Eventually, the University of Alabama was completely destroyed by Union troops. It reopened in 1871 after having been restored. At that time, Dr. Eugene Allen Smith who was a talented geology and mineral professor began teaching at the university where he taught until his death in 1927. Dr. Smith was devoted to the welfare of the school, as well as to the state of Alabama. Today, Dr. Smith’s carriage is proudly displayed in Smith Hall. Today also, those interested in the paranormal can take a candlelit walking tours that are occasionally hosted free to the public. Although spectral sightings are not guaranteed, some people have reported hearing the sound of galloping horses and carriage wheels careening throughout the hall.

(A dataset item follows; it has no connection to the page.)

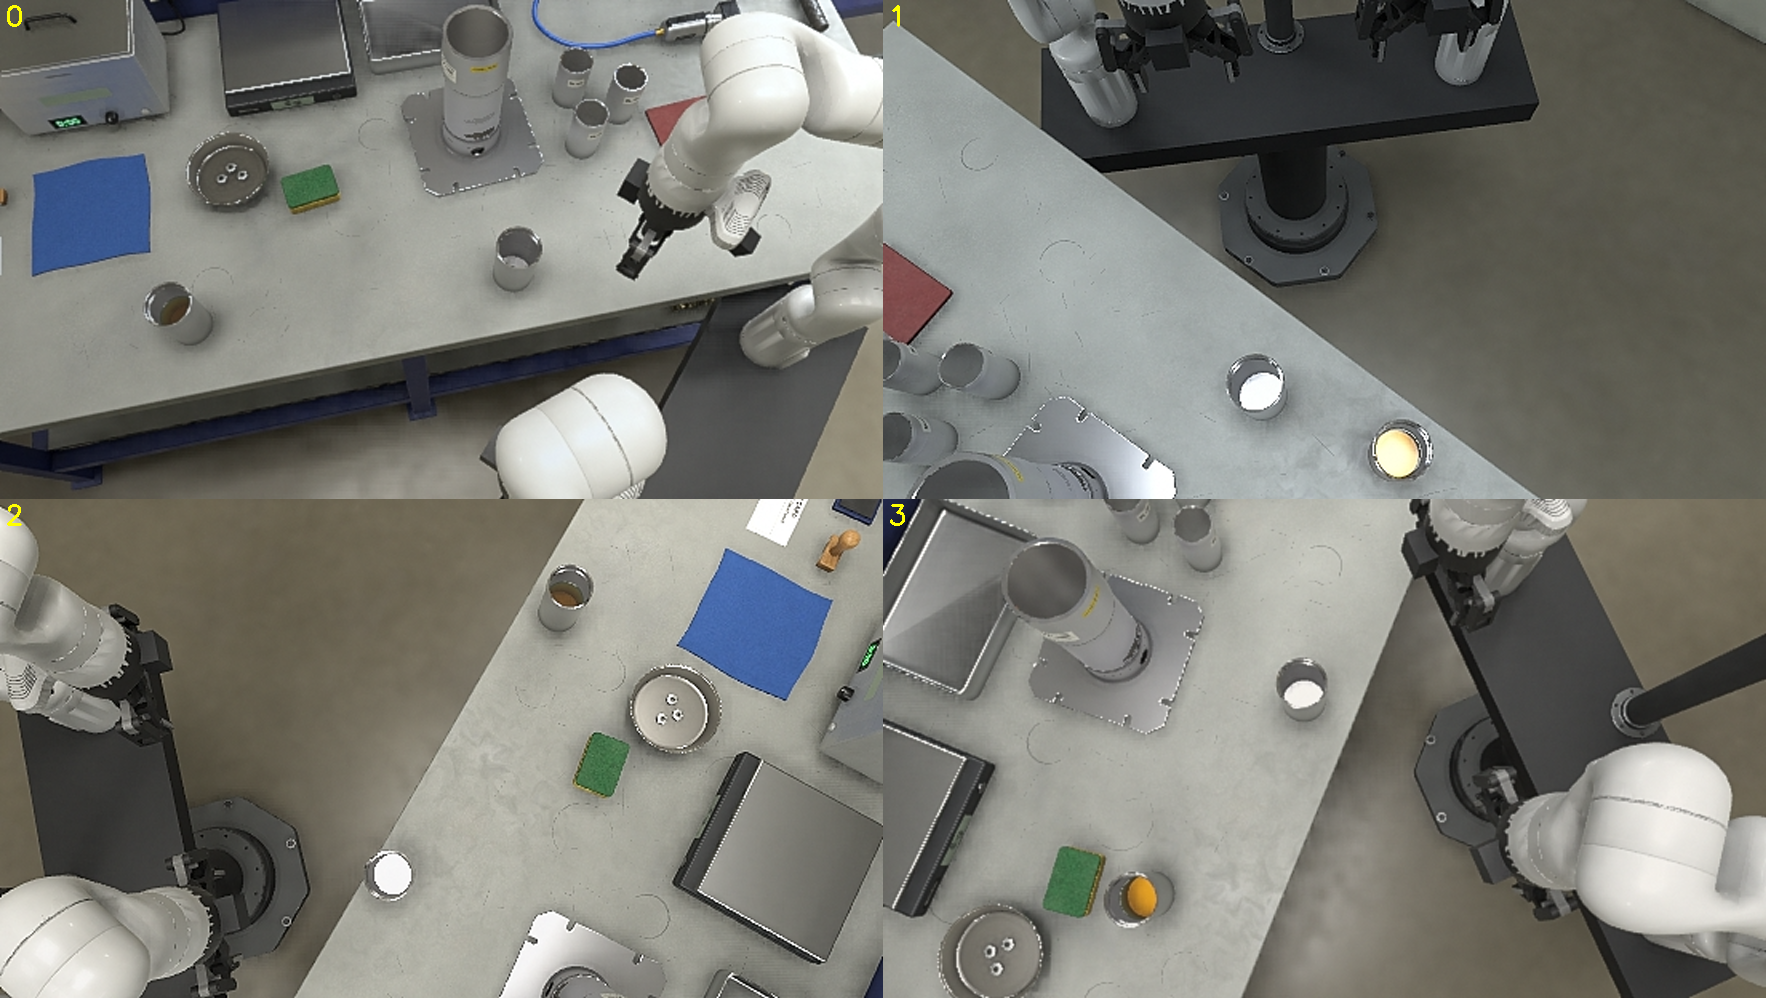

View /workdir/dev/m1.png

Ghost of the Gorgas Library

It is said that the Gorgas Library is still the residence of its namesake, Amelia Gale Gorgas. Ms. Gorgas was librarian at the university for 25 years until retiring in 1907 at the age of 80. During her tenure, she managed to expand the war-torn library from 6,000 to 20,000 volumes. Gorgas was inducted into the Alabama Women’s Hall of Fame in 1977. For this and many other reasons, the primary library at the university bears her name. Like Dr. Smith, Gorgas was a dedicated individual who took her job seriously. In fact, many say that she still oversees the operations of this library. In the Amelia Gayle Gorgas Library, the elevators can be programmed to bypass the fourth floor which contains the special collections.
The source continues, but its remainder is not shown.